I loved the way the author weaves these three stories overlapping in the same year, his writing is fluid and he richly details the bravery, the successes and also the failures and flaws of these men who were running after fame and glory. Our glimpse into the spirit of adventure and scientific inquiry of these expedition rely on the author’s study of the archives and his own voyages.
The Rise and Fall of the Dinosaurs: The Untold Story of a Lost World, by Steve Brusatte
This book invites us to travel into the past. The author of this book is a leading fossil expert, a young paleontologist specialized in evolutionary biology who has done field work in many countries and has already discovered 15 species of vertebrate fossil. The first thing I learned is that we are living through the golden age of paleontology and that a new species of dinosaurs is being found on average once a week. No wonder this author has many things to tell.
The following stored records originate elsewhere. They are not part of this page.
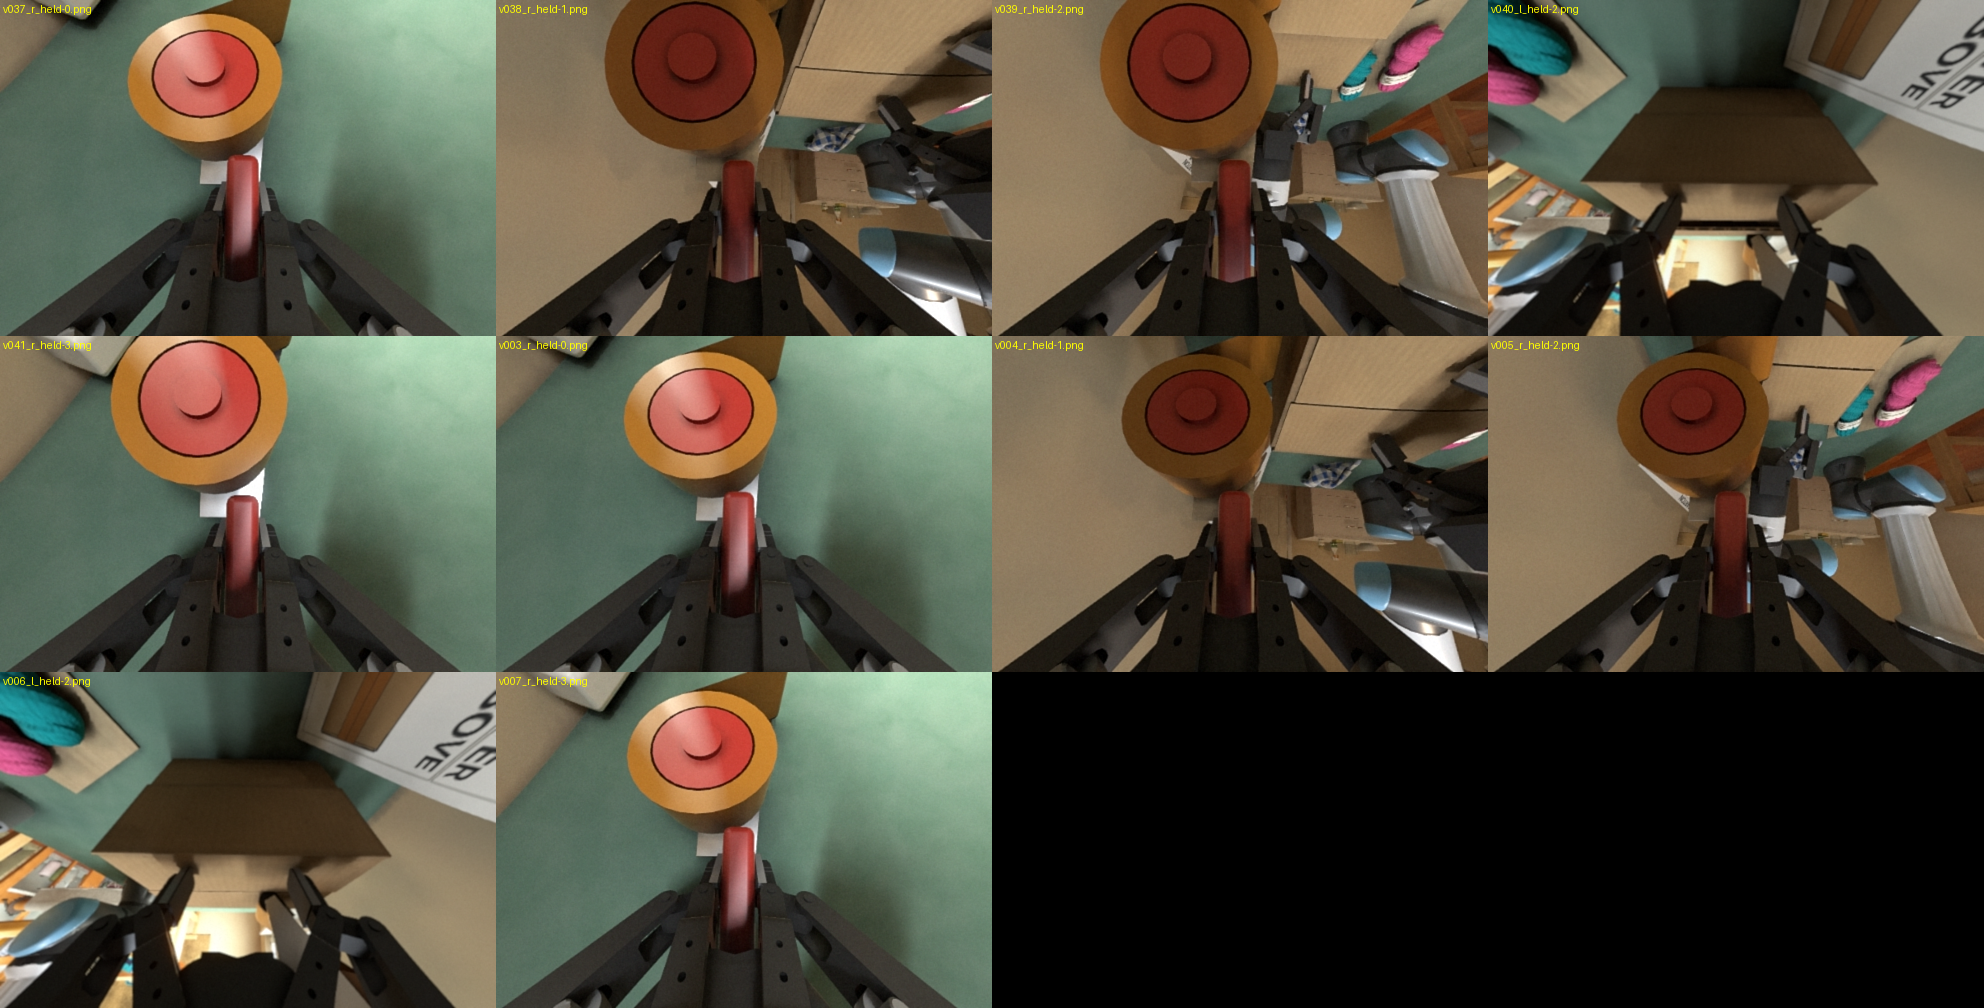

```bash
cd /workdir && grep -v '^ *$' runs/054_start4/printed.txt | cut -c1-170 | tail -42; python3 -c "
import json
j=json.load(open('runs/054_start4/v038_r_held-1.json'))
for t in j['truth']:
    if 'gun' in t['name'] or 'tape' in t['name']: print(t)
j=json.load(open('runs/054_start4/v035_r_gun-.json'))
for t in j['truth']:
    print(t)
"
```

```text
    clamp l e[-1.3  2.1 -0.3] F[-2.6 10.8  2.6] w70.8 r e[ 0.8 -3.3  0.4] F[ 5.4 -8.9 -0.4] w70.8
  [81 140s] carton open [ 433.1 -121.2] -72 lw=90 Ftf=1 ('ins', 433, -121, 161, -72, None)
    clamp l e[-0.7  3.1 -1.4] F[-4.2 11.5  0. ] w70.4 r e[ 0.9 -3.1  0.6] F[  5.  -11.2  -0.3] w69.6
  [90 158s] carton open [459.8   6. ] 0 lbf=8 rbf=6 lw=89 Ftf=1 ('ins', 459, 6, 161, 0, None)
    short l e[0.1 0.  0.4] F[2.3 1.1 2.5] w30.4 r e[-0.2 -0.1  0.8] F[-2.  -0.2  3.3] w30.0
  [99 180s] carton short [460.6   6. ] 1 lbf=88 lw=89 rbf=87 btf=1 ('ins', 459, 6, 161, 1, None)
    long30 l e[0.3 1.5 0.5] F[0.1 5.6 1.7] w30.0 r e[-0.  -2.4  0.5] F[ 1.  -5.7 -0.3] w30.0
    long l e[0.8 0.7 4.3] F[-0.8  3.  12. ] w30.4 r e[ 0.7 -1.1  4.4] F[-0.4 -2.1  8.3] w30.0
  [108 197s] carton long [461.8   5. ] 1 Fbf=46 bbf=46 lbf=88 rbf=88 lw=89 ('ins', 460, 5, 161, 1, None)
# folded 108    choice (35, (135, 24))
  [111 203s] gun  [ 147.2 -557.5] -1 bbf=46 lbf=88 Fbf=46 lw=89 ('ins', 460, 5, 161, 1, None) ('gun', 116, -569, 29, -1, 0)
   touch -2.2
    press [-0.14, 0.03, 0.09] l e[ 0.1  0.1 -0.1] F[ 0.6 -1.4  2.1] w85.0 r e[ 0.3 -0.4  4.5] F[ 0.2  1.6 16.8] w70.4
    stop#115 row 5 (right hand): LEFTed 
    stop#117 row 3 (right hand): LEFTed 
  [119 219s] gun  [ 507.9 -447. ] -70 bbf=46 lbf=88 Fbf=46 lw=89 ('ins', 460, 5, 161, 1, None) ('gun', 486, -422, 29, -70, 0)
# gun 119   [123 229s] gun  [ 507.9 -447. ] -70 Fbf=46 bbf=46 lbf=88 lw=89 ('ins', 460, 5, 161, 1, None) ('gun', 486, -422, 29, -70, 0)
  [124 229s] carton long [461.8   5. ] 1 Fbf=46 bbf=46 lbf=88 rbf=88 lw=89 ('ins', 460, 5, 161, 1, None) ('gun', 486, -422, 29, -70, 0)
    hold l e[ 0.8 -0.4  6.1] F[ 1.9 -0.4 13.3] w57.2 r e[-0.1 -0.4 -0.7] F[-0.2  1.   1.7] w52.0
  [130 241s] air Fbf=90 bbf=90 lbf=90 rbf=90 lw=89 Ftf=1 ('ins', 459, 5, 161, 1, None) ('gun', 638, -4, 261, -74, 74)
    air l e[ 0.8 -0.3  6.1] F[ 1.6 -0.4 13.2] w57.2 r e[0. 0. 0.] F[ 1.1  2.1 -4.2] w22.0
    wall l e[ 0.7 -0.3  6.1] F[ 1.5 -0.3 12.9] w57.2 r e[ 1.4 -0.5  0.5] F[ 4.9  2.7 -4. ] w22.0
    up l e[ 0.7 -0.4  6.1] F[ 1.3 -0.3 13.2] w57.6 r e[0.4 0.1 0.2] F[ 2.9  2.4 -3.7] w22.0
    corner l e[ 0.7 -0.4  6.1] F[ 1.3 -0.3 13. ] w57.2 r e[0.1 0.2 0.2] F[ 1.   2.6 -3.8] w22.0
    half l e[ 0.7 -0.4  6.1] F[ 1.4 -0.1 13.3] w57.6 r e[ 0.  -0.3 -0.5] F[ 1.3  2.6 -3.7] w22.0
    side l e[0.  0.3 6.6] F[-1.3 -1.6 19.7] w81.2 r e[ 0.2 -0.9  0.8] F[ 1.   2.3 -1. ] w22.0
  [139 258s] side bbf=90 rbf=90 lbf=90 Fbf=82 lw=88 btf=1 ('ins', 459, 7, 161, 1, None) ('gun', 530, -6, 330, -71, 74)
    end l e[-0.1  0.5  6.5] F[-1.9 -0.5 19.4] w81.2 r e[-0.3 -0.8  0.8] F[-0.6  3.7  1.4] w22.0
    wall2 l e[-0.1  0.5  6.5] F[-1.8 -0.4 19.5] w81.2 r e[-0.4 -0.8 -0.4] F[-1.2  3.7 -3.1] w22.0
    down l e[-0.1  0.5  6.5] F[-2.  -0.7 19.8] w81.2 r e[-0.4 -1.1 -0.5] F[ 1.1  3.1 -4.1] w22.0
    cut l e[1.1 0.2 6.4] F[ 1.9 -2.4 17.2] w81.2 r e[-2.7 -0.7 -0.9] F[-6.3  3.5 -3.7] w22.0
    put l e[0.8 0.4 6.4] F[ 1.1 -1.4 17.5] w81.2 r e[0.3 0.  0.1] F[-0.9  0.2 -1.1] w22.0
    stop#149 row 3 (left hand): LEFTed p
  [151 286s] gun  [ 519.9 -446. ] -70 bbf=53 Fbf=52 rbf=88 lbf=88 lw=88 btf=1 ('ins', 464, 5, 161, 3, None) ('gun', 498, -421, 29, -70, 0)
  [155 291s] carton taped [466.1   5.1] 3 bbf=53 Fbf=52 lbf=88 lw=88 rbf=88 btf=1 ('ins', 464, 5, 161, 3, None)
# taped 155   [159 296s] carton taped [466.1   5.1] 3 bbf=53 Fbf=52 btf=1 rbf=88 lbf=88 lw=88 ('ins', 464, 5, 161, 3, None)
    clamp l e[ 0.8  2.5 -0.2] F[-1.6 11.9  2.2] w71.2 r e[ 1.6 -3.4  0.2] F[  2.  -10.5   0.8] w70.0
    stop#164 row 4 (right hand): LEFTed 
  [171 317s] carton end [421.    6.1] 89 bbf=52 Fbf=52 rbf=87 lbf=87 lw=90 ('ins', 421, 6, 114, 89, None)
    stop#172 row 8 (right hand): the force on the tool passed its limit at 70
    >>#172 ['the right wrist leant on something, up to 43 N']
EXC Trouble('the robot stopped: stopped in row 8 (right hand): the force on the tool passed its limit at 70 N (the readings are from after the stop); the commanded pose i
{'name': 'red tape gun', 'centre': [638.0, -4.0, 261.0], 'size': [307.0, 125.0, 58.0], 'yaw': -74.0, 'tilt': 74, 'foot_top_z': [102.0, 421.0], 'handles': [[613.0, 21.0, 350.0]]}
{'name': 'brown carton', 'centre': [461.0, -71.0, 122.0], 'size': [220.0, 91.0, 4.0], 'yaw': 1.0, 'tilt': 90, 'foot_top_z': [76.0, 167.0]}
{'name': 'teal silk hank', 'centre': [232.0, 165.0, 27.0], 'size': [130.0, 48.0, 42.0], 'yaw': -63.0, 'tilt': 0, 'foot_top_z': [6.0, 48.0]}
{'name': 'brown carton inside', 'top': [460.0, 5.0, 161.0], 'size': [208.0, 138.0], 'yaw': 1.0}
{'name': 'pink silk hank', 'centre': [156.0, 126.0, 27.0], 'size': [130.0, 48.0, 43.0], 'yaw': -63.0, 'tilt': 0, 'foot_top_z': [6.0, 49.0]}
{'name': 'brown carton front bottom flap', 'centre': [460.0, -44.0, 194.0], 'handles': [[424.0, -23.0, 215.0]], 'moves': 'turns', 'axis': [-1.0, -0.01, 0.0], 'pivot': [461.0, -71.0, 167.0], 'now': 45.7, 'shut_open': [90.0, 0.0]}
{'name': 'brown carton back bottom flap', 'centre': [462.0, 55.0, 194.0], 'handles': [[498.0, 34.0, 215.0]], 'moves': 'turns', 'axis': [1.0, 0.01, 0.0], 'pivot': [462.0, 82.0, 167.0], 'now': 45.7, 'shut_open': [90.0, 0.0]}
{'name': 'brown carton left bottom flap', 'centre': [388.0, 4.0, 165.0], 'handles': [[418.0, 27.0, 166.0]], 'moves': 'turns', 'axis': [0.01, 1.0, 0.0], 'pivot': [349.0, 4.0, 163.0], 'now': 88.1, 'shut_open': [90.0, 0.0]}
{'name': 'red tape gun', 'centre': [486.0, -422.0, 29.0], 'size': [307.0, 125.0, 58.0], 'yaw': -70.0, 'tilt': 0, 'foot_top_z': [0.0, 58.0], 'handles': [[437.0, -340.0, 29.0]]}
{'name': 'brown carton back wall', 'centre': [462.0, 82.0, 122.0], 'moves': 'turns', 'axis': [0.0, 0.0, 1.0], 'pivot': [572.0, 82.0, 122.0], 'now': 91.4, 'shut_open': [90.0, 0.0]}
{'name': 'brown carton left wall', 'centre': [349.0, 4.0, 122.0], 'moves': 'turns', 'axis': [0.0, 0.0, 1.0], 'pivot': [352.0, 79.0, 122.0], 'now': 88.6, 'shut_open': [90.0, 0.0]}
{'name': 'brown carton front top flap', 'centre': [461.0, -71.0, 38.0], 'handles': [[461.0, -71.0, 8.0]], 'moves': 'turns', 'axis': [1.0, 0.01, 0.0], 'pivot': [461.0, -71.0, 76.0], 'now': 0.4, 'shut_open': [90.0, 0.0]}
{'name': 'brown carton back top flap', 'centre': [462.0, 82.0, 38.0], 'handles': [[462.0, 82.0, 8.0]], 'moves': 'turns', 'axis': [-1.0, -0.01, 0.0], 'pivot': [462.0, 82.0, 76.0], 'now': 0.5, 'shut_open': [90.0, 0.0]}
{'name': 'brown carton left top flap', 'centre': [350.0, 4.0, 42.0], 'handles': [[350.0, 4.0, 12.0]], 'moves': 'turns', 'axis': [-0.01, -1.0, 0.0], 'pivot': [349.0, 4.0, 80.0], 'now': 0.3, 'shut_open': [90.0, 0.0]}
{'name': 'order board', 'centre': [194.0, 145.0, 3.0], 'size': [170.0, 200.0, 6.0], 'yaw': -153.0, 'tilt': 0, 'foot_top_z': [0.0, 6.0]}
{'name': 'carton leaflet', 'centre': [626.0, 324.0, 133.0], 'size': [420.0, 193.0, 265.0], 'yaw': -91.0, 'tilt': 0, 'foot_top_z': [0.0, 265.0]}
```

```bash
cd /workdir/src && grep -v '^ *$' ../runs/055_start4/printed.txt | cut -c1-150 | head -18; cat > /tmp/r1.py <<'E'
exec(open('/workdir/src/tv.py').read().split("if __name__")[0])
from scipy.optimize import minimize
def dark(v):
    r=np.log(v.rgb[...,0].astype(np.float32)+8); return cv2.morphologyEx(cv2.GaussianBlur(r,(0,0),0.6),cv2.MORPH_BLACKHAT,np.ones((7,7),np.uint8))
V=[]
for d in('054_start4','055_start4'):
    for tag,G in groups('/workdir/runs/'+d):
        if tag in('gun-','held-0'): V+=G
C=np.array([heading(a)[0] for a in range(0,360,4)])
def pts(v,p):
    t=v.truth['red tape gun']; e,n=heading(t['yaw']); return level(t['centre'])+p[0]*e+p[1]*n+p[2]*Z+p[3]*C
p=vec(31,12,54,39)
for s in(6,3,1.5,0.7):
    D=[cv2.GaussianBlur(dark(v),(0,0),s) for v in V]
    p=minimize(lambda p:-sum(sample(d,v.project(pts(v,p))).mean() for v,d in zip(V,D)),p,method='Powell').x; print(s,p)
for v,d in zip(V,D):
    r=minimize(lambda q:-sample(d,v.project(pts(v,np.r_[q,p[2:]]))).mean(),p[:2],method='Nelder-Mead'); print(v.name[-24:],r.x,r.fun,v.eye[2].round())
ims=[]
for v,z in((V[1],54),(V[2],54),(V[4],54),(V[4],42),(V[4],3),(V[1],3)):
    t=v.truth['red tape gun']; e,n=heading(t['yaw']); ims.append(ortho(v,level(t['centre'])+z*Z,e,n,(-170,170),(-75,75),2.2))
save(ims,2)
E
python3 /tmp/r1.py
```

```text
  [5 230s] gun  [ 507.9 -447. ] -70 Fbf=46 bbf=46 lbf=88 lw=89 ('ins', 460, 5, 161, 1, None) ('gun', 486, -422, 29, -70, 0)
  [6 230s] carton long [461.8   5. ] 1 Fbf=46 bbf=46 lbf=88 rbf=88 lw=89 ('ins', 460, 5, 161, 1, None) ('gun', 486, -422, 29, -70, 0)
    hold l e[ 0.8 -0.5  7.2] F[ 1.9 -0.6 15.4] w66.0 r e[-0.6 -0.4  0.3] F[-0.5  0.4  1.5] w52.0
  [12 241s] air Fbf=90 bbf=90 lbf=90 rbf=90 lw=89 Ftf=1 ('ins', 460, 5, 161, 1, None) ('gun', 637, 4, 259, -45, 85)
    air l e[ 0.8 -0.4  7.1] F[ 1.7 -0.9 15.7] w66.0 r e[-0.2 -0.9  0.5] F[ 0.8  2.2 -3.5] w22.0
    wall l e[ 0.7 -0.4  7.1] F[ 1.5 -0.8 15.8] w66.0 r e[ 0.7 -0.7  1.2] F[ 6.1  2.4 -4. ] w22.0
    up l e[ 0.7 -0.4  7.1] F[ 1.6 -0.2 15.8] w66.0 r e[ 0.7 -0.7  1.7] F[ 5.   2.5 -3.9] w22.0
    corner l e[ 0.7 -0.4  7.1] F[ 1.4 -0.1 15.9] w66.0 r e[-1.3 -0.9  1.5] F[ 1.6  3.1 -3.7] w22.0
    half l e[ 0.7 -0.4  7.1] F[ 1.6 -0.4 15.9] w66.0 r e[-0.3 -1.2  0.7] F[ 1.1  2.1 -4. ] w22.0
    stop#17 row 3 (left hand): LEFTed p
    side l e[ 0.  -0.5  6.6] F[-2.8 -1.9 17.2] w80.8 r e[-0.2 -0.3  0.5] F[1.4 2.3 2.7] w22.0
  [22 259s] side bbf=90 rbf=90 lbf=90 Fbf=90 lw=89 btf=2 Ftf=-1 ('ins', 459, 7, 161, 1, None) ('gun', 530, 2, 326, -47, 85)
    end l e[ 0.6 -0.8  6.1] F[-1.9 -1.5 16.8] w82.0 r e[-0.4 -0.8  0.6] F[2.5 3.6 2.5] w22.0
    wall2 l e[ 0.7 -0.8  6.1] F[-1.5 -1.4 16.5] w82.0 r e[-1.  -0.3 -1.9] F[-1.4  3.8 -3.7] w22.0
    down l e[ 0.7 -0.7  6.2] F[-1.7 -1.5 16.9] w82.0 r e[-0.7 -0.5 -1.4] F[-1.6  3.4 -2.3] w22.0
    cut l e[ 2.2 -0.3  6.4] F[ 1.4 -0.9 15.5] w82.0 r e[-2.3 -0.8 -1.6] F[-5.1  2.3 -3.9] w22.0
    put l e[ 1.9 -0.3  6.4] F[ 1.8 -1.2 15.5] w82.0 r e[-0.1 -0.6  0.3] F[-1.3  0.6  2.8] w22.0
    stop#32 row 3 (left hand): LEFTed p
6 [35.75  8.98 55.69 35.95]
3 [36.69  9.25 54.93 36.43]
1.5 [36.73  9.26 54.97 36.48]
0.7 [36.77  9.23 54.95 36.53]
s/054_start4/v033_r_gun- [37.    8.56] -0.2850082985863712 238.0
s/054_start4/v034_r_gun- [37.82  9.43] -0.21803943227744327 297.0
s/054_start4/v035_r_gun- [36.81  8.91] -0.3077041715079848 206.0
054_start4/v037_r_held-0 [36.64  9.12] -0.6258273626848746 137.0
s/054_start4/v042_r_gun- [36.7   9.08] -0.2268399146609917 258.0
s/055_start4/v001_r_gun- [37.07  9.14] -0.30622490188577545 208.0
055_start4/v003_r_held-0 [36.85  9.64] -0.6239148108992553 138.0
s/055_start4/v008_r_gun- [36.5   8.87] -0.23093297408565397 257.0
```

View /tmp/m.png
This book charts the origins of dinosaurs, their flourishing, diversity and extinction. Dinosaurs ruled the earth for 150 million years and disappeared of the surface of the earth 66 million years ago (Homo Sapiens have existed for 200,000 years). The asteroid that crashed into the Yucatan peninsula in Mexico being the main reason for their extinction. The author introduces us to the evolution on the field of paleontology. Technology is leading to new discoveries: CAT scans that let access information hidden inside the bones helping scientists to understand how dinosaurs behaved; animation software to study how dinosaurs moved, how fast they could run, how hard they could bite; and science coding which permits building complex family trees. The book explains how feathers are the primary evidence that birds evolved from dinosaurs. There are thousands of fossils of dinosaurs covered in feathers, found on dinosaurs buried very quickly so that they didn’t have the time to decompose.
This is a gripping book, highly readable, entertaining and informative. There are many books about dinosaurs for children but not that many books for adults and here we are introduced to the latest theories on dinosaurs and how they rose to dominate the planet.
Guest blogger: Olga Ospina was born in Colombia and has been living in France since 1995. She has been holding a book since she learn to read. She discovered early Enid Blyton, Karl May, Jules Verne and L.M. Montgomery. Her voracious tendencies pushed her also to read encyclopedias, yellow pages, cereal boxes and shampoo bottles. When not reading, she’s a business lawyer and she has worked in law firm, private sector and government, and she’s passionate about infrastructure and transportation issues. As a Library volunteer, her insatiable appetite for reading is invaluable to the Collections team, as she reads an abundance of book reviews in print and online, to ensure we’re up-to-date in our orders!